Revenge of the Chips

On Monday, June 6, at Apple's World Wide Developers Conference in San Francisco, Steve Jobs revealed that Apple would switch from its IBM-sourced PowerPC chip to Intel's Pentium D processor beginning in the latter half of 2006. Industry analysts began dissecting this move several days before the announcement in a series of "will they/won't they" articles every bit as breathless as those announcing the splits between Ben Affleck and J-Lo or Brad and Jennifer.

June 6 removed all doubts: They will. That doesn't answer the big question of how come?, however. Apple claims that it all comes down to chip delivery, which has been IBM's big problem—in fact, IBM has never produced a G5 PowerPC chip that would be suitable for laptop use. Since IBM will be providing PowerPC chips for Microsoft's all-but-here Xbox 360 console, Sony's eminent PlayStation 3, and the next generation of Nintendo's game-playing machine, it could be argued that Apple's share of the market simply isn't large enough to drive it to produce such a critter.

Many observers, including myself, assumed that it had something to do with digital rights management (DRM), speculation that was fueled in no small part by a report on the British website Digit, which boldly stated that Intel had embedded DRM into the Pentium D and 945 chipsets.

Not so, countered Don Whiteside, vice president of Intel's Corporate Technology Group. Whiteside told Wolfgang Gruener at Tom's Hardware Guide, "We don't have any unique hardware to support DRM," adding that such features are standard in all chipsets these days. In fact, Whiteside criticized SACD as an egregious attempt to restrict copying and computer playback of copyrighted material, characterizing it as "absolutely unacceptable."

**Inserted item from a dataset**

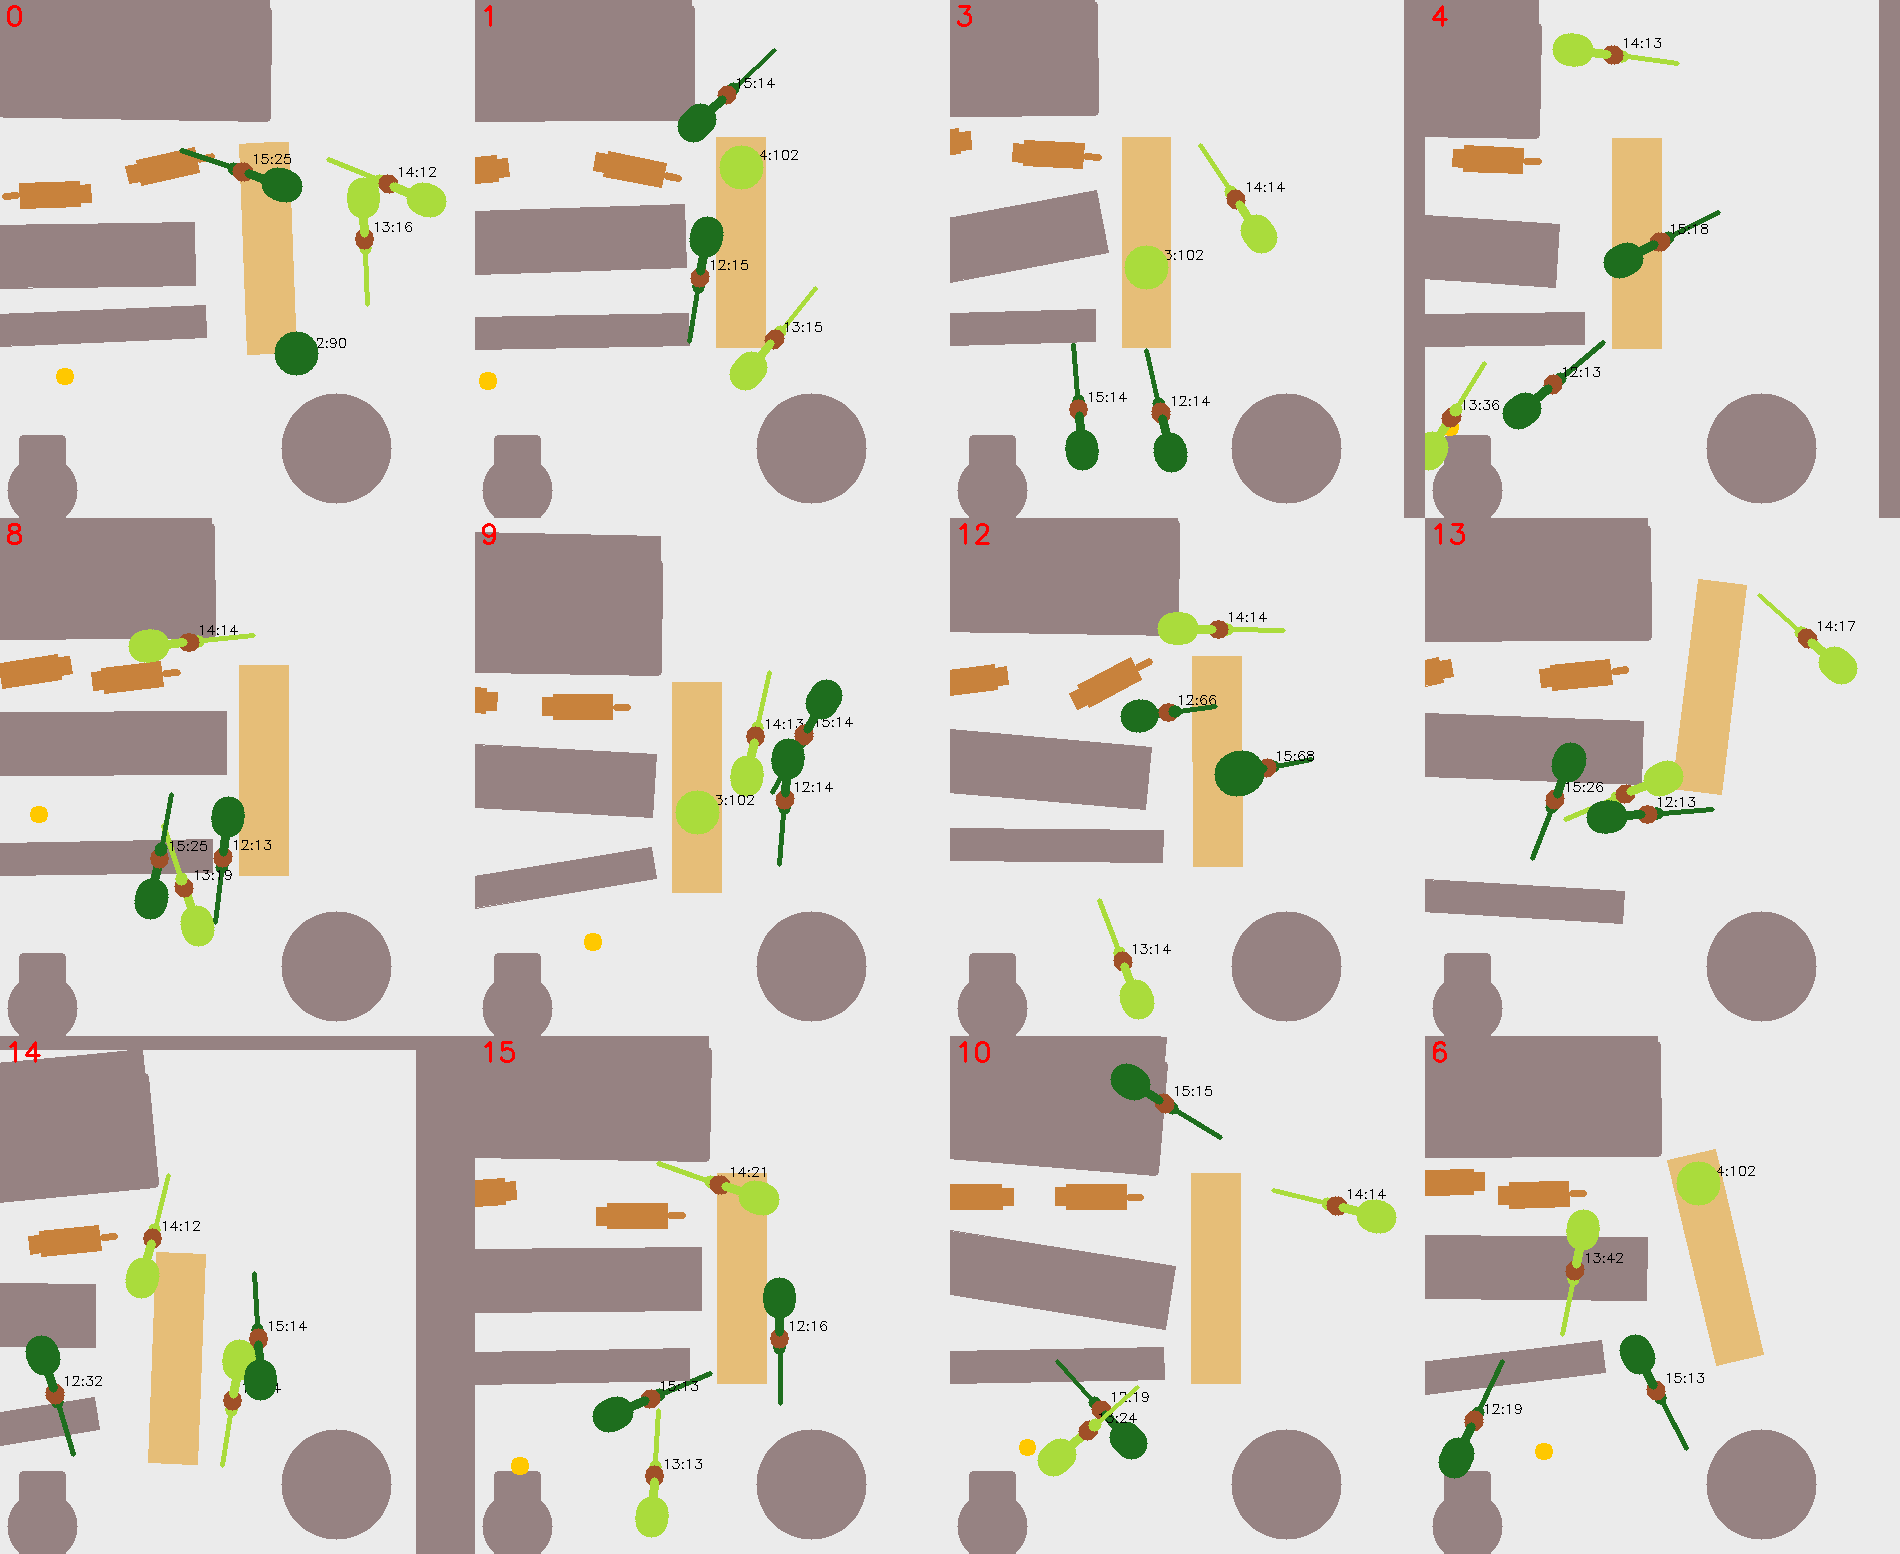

Hmmm, deflecting the discussion with weasel words like "unique hardware" and discussions of another company's failed platform doesn't entirely convince me that the switch doesn't center on what Digit's Julian Bajkowski calls "controlling copyright through the motherboard," but we'll have to wait and see. That said, if I can't hone my preferred DRM-centric conspiracy theory, I think I'll borrow that of Robert X. Cringely,, who, in a hilariously splenetic rant, basically chalks the move up to Apple's plans of worldwide domination.

Yeah, Apple's plan for world domination. I told you it was funny.